А рассказал мне об этом господин Бенкс. Пригласил к себе, угостил вином и говорит:
— Вот что, Морено, пора тебе решать твои бабские дела. Тише! Тише! Не возмущайся! Это серьёзный разговор Тебя ждёт большое будущее. — Вот тут-то он и рассказал мне насчёт фильма. — Сам понимаешь, что такое Кальберт. А не она, так другая. Можешь пока пробавляться с твоей Лу. А вот с Мари придётся кончать. Хватит! Один раз чуть не влип. Хорошо покладистые шантажисты попались. Думаю, самое лучшее, если ты напишешь Мари письмо. Если надо, приложишь чек, Ты сам-то письмо сумеешь написать?
— Нет, я так не хочу, — говорю. — Всё же Мари для меня…
— Чего ждать, Морено? Зачем обманывать — не дождётся она тебя. Она тебе не пара. Так чего ты ей будешь голову морочить? Пошли хорошее прощальное письмо с хорошим чеком, — Да не нужны ей деньги! — говорю. — Вы её не знаете.
— Словом, так, Морено, я беру это всё на себя. Сами всё напишем, сделаем. И не беспокойся! Не обидим твою Мари.
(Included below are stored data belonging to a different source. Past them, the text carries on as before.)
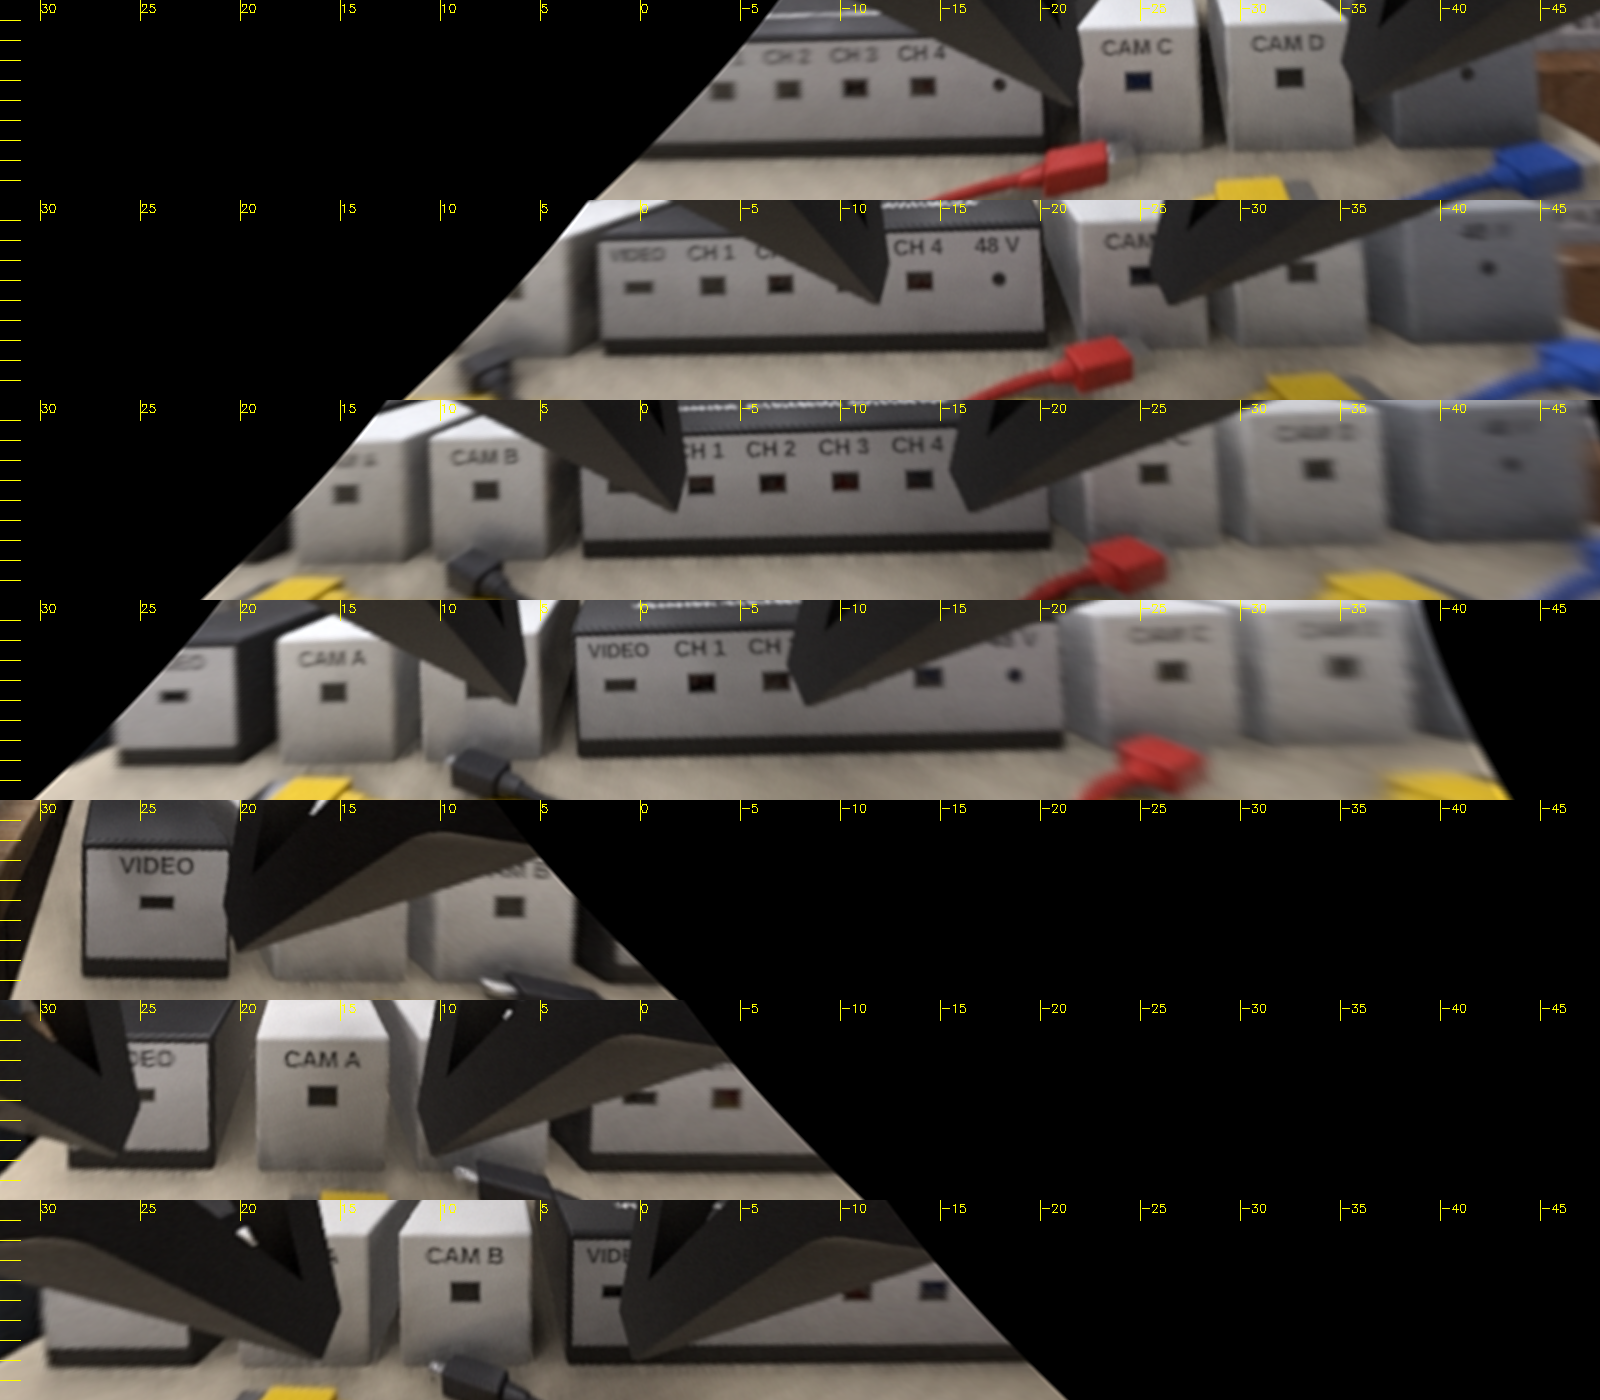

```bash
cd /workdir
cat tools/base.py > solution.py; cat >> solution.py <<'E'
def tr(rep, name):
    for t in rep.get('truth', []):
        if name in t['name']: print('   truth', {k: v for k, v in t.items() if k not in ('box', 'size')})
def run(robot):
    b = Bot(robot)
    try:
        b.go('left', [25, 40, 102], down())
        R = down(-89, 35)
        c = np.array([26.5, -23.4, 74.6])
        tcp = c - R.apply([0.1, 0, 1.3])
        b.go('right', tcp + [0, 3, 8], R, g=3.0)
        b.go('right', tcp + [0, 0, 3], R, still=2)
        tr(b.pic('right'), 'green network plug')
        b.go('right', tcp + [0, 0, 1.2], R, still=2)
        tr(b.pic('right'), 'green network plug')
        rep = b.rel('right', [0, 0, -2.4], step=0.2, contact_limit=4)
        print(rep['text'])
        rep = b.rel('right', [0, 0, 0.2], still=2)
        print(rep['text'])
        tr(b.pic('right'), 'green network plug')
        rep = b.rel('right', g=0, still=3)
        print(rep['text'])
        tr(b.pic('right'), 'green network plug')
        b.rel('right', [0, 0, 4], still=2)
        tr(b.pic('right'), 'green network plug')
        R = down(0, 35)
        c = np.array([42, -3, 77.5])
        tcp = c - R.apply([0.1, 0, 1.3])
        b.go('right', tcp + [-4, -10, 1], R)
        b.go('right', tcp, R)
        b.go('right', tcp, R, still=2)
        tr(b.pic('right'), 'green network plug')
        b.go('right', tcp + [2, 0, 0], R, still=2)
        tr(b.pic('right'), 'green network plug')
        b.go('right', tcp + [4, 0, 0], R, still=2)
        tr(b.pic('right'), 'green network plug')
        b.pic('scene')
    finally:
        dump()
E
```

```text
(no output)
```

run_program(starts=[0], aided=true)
А через два дня вызывает меня господин Лукас.
— Садись, Морено, — говорит.
Сажусь, Когда я перед ним — всегда дрожу от страха. Боюсь его до смерти.
Подписывай новый контракт, — говорит, — ещё на пять лет, а заодно и на съёмку фильма. Ну, чего улыбаешься? Подписывай! Ты от меня никогда не избавишься, Морено. И, между нами, для такой бездарности, как ты, это величайшее счастье. Ну, ну, не обижайся. Это я пошутил! Подписал? Так. Теперь договор на съёмку. Сниматься будете на побережье с Корин Кальберт. А? Неплохо? Если ты не обкрутишь её, будешь дураком. Женись на ней. Это лучший вариант, плохого не посоветую. Называться фильм будет «Нищий певец». Ну вот, поздравляю. Да, чуть не забыл. Письмо твоей Мари тоже подпиши, Ничего не поделаешь, подписывай. А чек мы ей за счёт фирмы. Не возьмёт — не надо, нам же лучше. Подписал? Отлично. Послезавтра Кальберт прилетает, а через три дня вы отправляетесь на съёмки. Замук уже вылетел. Всё. Не забудь на свадьбу пригласить.
Вот так всё и кончилось… Я даже не знаю, что они там написали Мари. Что она мне ответила. И ответила ли?